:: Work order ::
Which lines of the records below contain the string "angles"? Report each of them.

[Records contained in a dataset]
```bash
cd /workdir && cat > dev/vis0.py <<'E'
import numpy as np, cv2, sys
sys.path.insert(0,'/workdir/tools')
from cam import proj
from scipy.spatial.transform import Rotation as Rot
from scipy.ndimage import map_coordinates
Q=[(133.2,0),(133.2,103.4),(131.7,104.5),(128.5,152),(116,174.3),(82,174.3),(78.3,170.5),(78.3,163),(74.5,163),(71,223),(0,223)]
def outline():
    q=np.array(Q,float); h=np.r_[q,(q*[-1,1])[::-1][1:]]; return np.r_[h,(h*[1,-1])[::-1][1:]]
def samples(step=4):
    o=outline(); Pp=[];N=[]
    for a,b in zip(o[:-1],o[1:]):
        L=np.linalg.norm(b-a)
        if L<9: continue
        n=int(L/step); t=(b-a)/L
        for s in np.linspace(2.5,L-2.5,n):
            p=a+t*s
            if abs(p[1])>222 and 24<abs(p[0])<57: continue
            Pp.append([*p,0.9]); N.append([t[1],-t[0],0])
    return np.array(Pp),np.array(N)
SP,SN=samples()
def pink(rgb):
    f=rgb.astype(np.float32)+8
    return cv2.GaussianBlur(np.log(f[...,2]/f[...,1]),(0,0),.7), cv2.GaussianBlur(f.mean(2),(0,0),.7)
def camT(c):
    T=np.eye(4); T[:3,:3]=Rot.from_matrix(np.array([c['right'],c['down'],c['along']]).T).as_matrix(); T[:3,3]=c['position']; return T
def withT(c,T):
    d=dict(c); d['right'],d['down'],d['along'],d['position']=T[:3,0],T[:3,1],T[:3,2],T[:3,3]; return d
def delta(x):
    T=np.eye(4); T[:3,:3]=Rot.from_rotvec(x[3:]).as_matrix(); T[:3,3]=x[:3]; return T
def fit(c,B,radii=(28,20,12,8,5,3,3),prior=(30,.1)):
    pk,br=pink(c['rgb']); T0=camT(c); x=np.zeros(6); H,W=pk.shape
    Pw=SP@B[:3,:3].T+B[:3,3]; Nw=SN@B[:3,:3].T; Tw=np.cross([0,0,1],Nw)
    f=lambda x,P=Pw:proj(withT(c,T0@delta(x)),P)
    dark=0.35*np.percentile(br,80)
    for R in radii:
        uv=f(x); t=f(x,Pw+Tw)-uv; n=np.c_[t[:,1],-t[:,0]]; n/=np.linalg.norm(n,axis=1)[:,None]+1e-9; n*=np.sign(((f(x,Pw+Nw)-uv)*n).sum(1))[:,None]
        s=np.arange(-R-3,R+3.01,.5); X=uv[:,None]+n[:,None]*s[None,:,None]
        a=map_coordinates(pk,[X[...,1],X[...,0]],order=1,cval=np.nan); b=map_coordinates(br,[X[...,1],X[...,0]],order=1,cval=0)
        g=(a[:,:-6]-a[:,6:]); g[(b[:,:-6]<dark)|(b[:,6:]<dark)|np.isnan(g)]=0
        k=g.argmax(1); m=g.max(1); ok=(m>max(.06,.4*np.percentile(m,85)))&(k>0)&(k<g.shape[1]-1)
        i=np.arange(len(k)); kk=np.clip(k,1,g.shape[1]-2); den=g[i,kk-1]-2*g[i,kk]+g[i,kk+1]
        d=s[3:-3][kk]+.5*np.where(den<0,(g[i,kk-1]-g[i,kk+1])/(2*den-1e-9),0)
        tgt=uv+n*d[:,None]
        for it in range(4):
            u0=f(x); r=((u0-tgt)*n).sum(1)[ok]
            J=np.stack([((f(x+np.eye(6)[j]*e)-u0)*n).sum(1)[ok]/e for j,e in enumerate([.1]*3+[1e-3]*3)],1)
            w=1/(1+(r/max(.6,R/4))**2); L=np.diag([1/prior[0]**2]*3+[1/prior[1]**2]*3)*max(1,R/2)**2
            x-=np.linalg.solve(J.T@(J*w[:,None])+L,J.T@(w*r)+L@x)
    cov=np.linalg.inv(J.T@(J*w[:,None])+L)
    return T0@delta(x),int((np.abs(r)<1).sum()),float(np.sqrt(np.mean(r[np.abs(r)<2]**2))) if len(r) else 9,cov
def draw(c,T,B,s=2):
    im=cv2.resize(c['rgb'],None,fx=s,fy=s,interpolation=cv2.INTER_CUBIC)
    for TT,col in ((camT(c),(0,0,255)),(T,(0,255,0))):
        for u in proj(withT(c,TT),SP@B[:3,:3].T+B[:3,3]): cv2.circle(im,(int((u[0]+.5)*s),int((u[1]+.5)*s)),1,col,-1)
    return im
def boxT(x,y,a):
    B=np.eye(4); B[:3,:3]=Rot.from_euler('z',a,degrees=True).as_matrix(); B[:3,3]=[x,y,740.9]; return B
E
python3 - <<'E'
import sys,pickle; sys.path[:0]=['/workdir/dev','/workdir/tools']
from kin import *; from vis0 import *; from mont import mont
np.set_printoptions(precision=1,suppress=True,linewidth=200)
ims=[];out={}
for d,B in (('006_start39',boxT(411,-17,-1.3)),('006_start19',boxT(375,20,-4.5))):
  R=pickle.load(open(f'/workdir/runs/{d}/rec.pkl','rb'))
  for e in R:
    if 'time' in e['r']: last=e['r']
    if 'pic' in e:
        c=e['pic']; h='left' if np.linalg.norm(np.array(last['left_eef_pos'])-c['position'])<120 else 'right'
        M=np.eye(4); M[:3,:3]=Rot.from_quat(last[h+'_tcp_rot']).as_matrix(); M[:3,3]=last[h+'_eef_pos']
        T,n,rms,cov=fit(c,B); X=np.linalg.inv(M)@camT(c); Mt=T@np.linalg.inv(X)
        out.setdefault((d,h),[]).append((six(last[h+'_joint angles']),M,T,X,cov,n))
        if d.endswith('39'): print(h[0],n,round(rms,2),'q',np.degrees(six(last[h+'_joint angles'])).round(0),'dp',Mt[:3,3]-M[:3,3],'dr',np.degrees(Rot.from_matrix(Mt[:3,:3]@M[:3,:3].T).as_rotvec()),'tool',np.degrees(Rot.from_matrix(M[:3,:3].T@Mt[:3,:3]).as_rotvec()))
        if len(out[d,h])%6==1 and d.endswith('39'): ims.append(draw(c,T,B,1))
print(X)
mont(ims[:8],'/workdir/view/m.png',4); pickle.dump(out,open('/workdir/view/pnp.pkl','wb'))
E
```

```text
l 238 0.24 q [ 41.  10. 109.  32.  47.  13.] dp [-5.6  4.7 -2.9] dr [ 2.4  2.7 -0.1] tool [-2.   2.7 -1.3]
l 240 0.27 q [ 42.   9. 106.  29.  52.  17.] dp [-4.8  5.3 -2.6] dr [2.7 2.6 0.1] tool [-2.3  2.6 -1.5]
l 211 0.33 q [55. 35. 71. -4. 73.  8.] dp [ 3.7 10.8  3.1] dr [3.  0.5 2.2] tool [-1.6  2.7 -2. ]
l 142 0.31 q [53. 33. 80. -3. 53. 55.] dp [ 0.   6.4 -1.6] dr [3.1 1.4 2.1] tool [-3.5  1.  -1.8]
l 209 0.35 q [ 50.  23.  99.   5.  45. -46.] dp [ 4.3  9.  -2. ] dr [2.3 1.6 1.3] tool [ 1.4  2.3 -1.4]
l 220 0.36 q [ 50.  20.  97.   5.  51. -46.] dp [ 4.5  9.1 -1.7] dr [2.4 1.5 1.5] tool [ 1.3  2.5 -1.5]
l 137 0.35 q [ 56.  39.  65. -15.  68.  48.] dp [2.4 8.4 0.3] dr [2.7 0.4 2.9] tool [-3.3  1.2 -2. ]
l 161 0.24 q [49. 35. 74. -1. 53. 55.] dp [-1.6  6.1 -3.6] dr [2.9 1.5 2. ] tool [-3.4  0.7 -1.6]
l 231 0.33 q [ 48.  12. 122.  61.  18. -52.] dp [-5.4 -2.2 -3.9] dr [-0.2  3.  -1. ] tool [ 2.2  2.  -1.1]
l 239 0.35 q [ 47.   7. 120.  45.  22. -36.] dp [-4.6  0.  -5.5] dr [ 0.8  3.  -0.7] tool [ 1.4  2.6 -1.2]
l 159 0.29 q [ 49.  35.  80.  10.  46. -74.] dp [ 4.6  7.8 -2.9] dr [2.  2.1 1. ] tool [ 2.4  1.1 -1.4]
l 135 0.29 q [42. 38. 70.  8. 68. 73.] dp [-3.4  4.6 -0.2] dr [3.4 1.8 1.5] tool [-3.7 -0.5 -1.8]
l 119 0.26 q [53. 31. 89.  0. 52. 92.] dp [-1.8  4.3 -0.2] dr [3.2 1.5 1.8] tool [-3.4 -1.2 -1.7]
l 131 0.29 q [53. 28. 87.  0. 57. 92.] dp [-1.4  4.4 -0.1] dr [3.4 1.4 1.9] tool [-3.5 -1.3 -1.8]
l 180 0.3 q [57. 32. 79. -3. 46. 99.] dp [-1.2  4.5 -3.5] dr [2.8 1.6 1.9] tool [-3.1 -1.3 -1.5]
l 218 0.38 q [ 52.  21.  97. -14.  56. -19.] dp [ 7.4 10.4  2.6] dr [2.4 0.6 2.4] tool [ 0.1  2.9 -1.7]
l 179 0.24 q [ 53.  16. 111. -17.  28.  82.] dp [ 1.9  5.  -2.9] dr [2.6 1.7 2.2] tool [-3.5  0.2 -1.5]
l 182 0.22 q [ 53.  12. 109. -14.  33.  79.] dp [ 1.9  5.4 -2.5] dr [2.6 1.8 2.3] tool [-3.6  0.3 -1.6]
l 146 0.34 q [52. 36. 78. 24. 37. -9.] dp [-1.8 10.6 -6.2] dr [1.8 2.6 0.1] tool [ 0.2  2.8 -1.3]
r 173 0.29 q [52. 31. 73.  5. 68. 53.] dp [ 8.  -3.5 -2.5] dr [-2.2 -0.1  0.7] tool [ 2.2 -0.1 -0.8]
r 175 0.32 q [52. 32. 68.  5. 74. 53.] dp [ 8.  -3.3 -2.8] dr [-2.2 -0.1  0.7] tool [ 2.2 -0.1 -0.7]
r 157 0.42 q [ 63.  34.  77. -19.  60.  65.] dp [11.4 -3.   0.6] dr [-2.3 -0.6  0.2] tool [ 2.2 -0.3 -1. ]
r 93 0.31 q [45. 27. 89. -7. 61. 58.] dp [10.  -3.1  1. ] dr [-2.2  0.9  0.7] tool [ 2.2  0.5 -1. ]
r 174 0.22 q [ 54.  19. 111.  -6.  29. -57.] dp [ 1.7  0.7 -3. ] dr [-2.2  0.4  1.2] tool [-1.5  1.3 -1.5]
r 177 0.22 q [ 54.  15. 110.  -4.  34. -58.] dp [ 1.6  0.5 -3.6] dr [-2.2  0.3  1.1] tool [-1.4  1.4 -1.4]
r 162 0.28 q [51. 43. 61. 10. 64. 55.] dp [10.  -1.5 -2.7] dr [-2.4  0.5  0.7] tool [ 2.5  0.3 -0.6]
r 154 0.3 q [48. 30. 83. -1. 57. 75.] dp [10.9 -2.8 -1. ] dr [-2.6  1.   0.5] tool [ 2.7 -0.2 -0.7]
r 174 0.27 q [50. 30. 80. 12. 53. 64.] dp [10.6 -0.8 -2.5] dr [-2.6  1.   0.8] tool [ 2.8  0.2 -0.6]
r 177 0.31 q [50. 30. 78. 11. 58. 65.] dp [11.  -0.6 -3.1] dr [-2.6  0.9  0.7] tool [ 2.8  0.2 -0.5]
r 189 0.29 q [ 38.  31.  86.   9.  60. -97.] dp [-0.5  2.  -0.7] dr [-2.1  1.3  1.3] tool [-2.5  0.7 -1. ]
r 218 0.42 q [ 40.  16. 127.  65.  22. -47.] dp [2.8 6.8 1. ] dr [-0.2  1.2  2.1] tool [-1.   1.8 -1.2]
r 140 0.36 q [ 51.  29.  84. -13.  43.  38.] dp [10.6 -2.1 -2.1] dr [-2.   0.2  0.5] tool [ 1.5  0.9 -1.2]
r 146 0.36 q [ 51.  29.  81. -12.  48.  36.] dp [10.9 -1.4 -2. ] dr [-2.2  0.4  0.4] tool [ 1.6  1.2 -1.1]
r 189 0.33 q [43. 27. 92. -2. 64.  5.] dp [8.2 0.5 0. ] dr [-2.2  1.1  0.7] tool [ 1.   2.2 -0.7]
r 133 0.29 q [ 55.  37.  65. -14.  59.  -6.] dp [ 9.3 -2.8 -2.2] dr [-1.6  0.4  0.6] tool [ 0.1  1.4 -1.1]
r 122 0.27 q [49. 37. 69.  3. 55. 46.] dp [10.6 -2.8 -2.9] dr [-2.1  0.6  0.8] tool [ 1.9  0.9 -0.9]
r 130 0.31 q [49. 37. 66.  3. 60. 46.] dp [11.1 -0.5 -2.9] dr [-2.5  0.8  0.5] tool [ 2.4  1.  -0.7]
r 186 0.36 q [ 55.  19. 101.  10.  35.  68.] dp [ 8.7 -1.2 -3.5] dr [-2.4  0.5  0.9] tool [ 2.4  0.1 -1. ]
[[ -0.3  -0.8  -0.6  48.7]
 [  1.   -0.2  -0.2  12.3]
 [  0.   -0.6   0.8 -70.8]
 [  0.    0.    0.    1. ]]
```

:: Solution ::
        out.setdefault((d,h),[]).append((six(last[h+'_joint angles']),M,T,X,cov,n))
        if d.endswith('39'): print(h[0],n,round(rms,2),'q',np.degrees(six(last[h+'_joint angles'])).round(0),'dp',Mt[:3,3]-M[:3,3],'dr',np.degrees(Rot.from_matrix(Mt[:3,:3]@M[:3,:3].T).as_rotvec()),'tool',np.degrees(Rot.from_matrix(M[:3,:3].T@Mt[:3,:3]).as_rotvec()))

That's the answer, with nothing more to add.